At the end of our first 25 countries we left you in on safari with us in Kenya … Here are the final 25 countries.

26. Liechtenstein. We can honestly say that Liechtenstein was a rare “notch on the belt” country! We were traveling by train on a Eurail Pass from Austria to Switzerland and realized the train would pass right through tiny Liechtenstein – all 5.9 miles of track! James said, “You wanna stop?” I said, “Sure!” So we hopped off at the stop in Schaan, took a taxi to Vaduz (the capital), checked out the castle, ate some wiener schnitzel, spent the night, then continued on to our original destination.
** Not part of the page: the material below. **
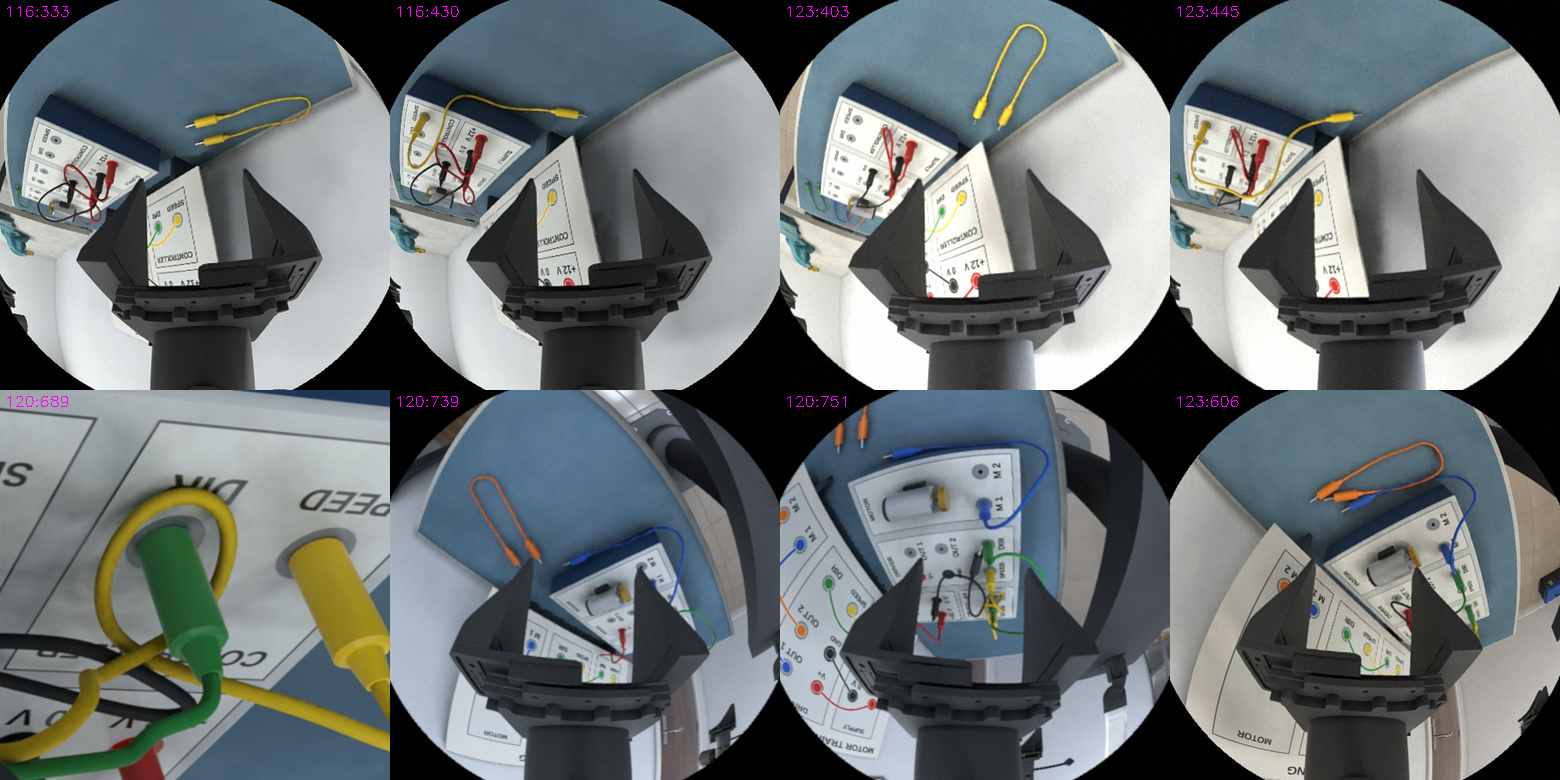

27. Luxembourg. “We went to Vianden because we’d heard it was fairy-tale gorgeous – and it was. But we soon realized that the main attraction was the food – a blend of French and German cooking. What’s not to like? One of their tasty traditional soups, “Bouneschlupp,” combines green beans, potatoes, and bacon! This southern girl was in heaven.” Terri

28. Malaysia. We had just come from rowdy Jakarta, and were stunned by the cosmopolitan Petronas Towers in Kuala Lumpur. Completed 5 years earlier, they rivaled any skyscrapers we’d ever seen.

29. Malta “We’d read about the famous ‘boneshaker buses,’ but until you’ve put your buns in one of those narrow, springless seats, and rattled around the island in one, you haven’t lived!” ~James

30. Mexico. For many visitors, Mexico means warm, sunny beaches and cool, icy margaritas. But scratch this touristy surface and you’ll find a rich history going back thousands of years. From its charming colonial villages in the highlands to the mysterious Maya ruins in the Yucatán, it has something for every taste. It’s an easy, relaxed country to travel and it never disappoints. 

31. Monaco. It’s perched on the edge of the beautiful Mediterranean, and really is as wealthy as you’ve heard. Ferraris, Maseratis, and Mercedes are as common as Chevys in the U.S.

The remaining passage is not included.